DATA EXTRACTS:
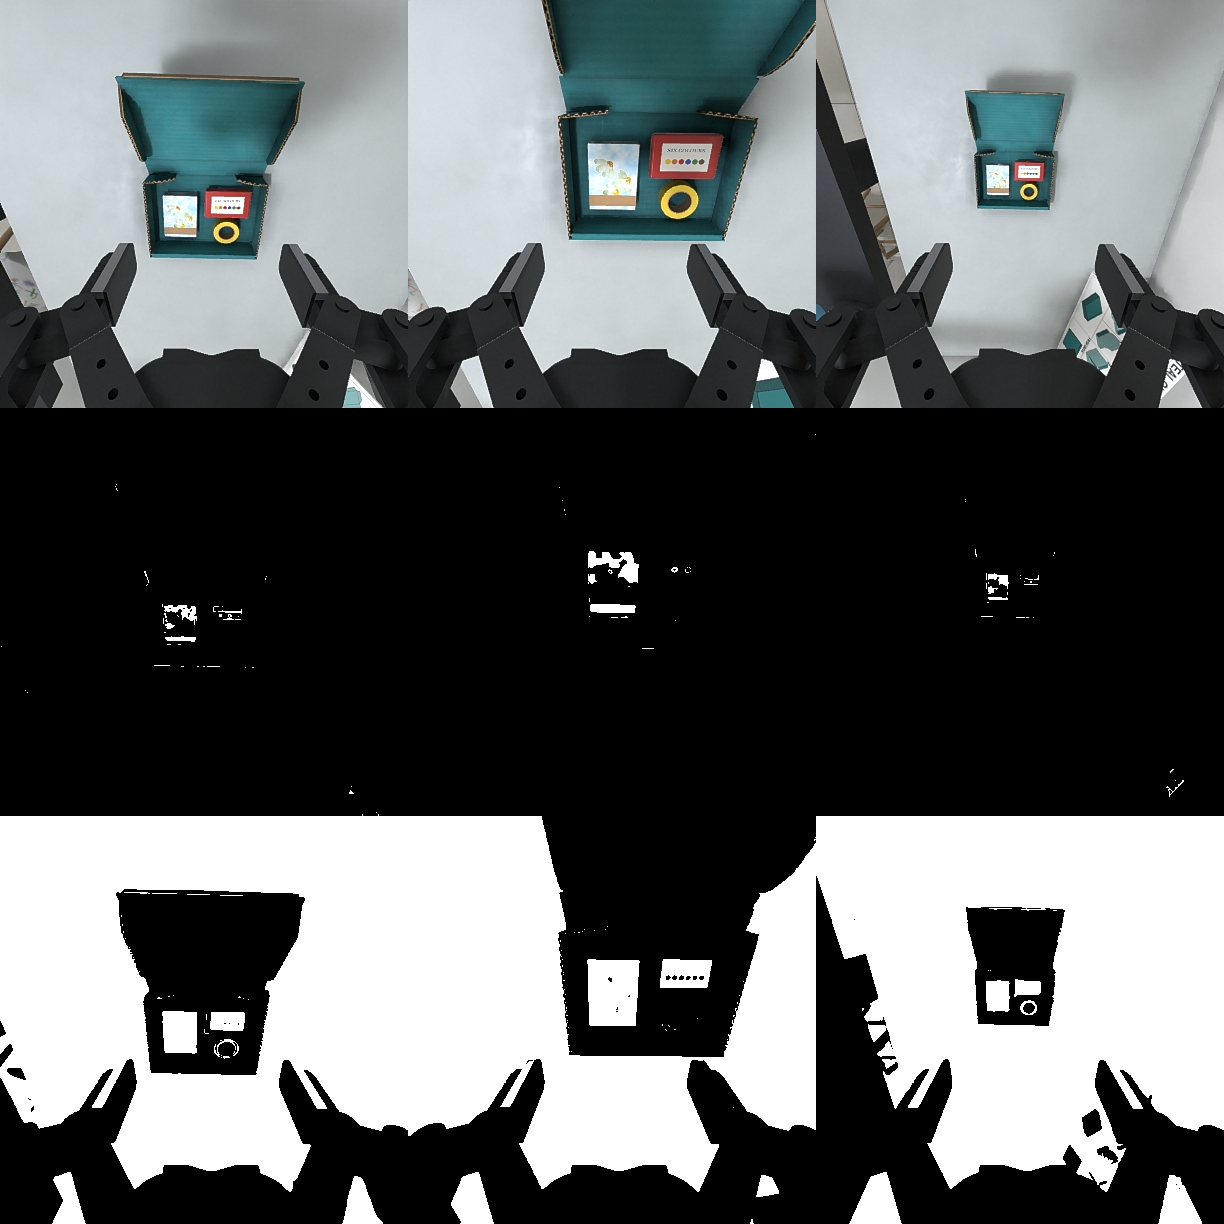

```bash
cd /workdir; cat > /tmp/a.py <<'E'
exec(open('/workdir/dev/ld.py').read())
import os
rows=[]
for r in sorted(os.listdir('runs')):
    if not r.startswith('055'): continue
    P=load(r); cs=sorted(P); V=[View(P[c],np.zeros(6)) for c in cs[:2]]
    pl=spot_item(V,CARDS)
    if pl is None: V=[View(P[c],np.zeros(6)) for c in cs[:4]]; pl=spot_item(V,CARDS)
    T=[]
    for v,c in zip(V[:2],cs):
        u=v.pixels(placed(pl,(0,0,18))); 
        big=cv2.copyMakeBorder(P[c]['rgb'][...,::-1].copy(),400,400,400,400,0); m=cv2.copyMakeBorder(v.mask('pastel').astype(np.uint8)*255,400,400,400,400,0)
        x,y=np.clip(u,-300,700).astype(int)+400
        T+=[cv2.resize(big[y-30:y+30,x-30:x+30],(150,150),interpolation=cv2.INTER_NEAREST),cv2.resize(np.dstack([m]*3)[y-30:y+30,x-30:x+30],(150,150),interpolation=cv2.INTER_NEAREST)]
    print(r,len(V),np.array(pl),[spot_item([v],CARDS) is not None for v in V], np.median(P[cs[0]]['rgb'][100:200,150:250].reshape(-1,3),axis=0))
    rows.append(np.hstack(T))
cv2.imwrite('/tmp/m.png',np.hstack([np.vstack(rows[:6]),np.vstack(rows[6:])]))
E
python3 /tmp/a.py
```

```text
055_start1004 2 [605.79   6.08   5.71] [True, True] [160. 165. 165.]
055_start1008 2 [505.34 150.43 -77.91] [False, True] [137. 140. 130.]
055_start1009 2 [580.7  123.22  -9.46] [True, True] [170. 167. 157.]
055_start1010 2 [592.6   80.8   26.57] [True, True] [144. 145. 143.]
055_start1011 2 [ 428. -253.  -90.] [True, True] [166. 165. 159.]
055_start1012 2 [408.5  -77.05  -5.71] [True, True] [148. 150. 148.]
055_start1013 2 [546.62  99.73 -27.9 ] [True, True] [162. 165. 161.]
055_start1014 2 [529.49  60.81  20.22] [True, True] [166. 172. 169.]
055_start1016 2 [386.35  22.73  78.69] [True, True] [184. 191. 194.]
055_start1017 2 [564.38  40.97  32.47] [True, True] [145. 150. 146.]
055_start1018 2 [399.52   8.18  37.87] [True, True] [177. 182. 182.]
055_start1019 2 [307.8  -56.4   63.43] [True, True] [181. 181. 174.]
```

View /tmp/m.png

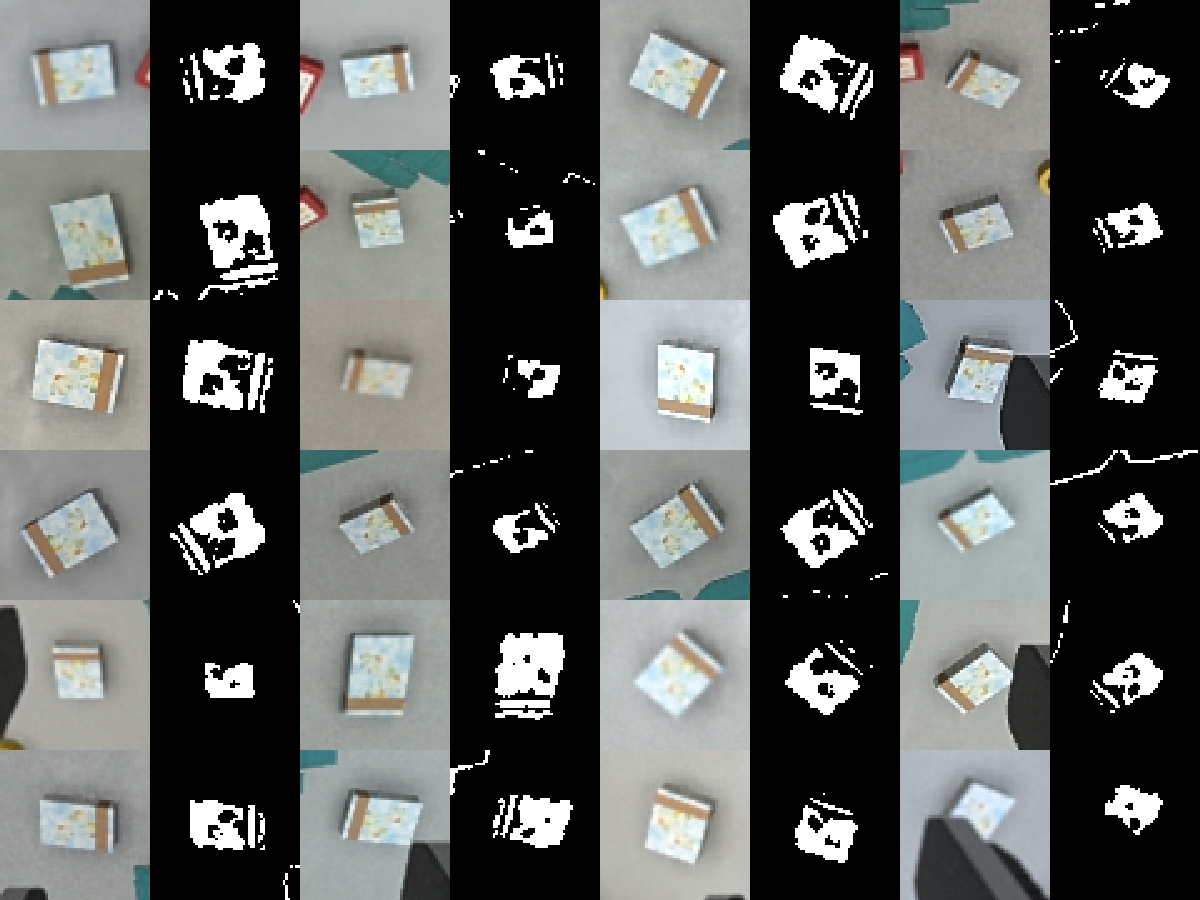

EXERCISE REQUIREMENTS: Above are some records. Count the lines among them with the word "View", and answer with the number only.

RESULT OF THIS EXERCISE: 3